President Obama is trouncing GOP presidential front-runner Mitt Romney in 12 battleground states thanks to a double-digit advantage with women.
Obama leads Romney 51 to 42 percent in the latest USA Today/Gallup poll of 12 swing states that was released Monday. Romney holds a one-point lead among men in the poll, but trails with women by 18 points.
The new poll predicts Obama will need to win about half of the electoral votes provided by Florida, Michigan, North Carolina, Virginia, Colorado, Nevada, New Mexico, Iowa, Ohio, Pennsylvania, Wisconsin and New Hampshire, if he is to secure a second term.
Obama now leads in those states by an average of 9 percentage points, the poll found.
Democrats have made a play to women voters in the aftermath of the February controversy over contraception, arguing Republicans are waging a “war on women” in ads and fundraising pitches.
The GOP candidates were drawn into the fight over contraception after Republicans accused the president of undermining religious liberty by forcing faith-affiliated institutions to cover the costs of their employees' birth control. The administration made an “accommodation” that allows insurers to provide the coverage directly, but Republicans blasted it as sleight of hand and pushed for a faith-based exemption.

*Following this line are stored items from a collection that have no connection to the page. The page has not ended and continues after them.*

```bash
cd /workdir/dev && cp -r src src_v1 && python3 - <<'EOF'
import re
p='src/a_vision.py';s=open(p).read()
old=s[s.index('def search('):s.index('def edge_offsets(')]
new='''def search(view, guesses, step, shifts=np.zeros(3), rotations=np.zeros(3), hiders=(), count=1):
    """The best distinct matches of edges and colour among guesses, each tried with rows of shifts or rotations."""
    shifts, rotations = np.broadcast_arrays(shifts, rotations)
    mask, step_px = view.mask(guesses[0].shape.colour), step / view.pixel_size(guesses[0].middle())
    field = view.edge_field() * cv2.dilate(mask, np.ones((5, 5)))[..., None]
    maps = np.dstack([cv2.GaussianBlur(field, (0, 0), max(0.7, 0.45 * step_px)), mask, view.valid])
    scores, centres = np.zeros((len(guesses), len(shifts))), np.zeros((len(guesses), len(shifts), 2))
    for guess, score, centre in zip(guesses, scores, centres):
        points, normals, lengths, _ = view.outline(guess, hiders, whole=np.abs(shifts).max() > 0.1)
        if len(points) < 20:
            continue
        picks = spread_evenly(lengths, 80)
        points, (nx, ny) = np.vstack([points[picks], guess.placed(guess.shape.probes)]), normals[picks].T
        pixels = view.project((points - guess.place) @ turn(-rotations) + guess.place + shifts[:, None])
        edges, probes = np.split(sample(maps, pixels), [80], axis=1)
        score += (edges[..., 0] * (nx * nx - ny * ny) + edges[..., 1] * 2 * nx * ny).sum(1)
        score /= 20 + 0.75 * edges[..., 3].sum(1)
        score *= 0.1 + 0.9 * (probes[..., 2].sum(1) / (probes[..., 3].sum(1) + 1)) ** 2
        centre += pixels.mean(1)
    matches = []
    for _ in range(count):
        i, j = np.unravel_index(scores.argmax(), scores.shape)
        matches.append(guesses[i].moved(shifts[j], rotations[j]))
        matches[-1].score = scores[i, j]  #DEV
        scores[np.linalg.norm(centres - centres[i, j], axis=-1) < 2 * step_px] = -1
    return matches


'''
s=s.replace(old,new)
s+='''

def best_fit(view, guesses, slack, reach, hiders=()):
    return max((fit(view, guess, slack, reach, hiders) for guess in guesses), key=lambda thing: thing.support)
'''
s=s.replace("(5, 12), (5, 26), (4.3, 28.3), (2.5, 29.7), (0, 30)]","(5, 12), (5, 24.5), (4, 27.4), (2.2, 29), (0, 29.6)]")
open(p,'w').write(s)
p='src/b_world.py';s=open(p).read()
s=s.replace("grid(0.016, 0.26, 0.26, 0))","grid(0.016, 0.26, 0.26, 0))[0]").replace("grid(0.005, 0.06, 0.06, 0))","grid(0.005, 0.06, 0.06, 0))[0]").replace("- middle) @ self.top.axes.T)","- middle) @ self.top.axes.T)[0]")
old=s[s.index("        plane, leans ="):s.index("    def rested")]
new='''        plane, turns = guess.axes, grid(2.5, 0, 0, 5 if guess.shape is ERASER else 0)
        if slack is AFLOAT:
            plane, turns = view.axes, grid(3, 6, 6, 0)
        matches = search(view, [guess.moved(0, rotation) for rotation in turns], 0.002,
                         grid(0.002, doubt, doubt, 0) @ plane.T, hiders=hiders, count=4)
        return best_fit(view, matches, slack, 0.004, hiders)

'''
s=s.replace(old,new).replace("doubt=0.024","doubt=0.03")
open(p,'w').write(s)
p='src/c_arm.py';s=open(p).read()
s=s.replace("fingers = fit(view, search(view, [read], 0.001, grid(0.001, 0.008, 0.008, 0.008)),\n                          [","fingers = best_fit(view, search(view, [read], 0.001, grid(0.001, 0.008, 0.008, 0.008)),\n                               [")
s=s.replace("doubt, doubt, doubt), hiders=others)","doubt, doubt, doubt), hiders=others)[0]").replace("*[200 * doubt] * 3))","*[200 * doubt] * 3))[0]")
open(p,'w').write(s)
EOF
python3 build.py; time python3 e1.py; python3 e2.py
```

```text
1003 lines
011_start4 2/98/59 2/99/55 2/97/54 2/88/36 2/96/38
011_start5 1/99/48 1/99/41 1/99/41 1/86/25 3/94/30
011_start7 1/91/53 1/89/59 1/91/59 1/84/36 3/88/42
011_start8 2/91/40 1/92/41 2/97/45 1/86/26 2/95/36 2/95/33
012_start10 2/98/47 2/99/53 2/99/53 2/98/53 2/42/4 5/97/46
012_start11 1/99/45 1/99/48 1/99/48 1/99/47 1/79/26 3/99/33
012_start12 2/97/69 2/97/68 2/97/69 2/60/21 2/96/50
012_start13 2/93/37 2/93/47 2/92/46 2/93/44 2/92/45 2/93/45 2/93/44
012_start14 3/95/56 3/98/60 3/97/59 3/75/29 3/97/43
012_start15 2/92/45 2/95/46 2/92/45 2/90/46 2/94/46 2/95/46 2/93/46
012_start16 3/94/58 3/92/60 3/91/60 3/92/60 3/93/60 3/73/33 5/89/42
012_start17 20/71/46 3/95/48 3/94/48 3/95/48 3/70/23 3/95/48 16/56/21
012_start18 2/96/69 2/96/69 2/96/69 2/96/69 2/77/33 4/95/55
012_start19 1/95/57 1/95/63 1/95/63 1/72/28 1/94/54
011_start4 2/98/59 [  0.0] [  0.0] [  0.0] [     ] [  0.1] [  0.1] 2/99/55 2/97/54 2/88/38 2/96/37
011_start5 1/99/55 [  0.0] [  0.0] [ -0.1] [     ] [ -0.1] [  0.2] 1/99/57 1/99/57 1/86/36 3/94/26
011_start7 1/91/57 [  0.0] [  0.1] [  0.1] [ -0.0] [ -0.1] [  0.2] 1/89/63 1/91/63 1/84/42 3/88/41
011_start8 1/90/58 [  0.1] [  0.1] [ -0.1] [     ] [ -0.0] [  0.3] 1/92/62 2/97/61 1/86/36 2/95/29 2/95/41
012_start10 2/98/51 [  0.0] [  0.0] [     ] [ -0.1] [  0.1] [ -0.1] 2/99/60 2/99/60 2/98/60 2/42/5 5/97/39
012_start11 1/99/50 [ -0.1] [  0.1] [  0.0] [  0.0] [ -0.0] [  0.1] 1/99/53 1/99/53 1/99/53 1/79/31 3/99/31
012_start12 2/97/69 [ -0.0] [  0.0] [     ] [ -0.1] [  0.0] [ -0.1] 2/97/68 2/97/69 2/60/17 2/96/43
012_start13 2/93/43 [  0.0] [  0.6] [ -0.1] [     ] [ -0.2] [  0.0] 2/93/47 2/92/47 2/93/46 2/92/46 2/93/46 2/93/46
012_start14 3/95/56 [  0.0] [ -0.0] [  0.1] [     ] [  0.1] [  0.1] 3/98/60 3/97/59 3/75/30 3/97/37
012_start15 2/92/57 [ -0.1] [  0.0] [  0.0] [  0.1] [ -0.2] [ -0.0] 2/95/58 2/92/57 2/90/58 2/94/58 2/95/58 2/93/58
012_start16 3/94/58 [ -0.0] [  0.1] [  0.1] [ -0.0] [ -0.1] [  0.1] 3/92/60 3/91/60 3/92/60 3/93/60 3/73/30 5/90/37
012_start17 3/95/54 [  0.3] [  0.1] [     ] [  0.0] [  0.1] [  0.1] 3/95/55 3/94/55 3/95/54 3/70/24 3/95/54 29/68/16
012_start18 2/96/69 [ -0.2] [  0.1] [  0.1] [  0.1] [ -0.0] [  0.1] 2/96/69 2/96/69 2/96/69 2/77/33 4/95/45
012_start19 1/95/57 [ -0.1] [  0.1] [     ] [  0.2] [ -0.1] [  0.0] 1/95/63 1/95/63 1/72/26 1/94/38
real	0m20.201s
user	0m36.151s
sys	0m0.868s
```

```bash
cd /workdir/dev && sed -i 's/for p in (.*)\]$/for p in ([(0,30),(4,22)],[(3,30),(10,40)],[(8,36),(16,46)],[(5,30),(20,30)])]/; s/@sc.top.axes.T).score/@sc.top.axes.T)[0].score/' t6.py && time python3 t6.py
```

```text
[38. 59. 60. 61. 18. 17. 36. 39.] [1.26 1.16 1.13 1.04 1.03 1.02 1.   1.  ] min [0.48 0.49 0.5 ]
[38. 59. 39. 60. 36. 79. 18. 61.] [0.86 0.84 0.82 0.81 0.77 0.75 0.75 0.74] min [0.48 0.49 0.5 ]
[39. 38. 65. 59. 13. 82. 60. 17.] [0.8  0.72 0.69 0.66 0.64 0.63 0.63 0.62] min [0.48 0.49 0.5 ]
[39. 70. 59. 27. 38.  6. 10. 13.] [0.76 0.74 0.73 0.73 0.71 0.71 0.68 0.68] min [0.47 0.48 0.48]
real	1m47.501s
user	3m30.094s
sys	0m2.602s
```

In December, before the contraception issue exploded onto the political scene, Obama trailed Romney 48 percent to 43 percent in the same USA Today/Gallup poll, and trailed Newt Gingrich 48 percent to 45 percent.
While Republicans sought to portray the contraception debate as a matter of religious freedom, Democrats painted the issue as a women’s health matter. Democrats were quick to pounce after Rep. Darrell Issa (R-Calif.) hosted an all-male panel on the birth-control issue.
Democrats then held their own hearing to allow Sandra Fluke, a female law student whom Issa had excluded from his hearing, to give her testimony about the contraception mandate.
Conservative talk-show host Rush Limbaugh called Fluke a “slut” and a “prostitute” on the air following the hearing, sparking a national controversy that spurred advertisers to leave his show. Obama later called Fluke to express his support, and weighed in on the remarks by invoking his own daughters, while Romney said Limbaugh’s remarks were “not the language I would’ve used.”
Republicans are confident that Romney can close the gap with women voters as the general election focus shifts back to the economy.
At a campaign event in Wisconsin on Monday, Romney blamed the press for trying to “distract” voters with peripheral issues, while acknowledging that Republicans have to do a better job of taking their economic message to women.
The Obama campaign, meanwhile, has been increasingly targeting its economic message at women.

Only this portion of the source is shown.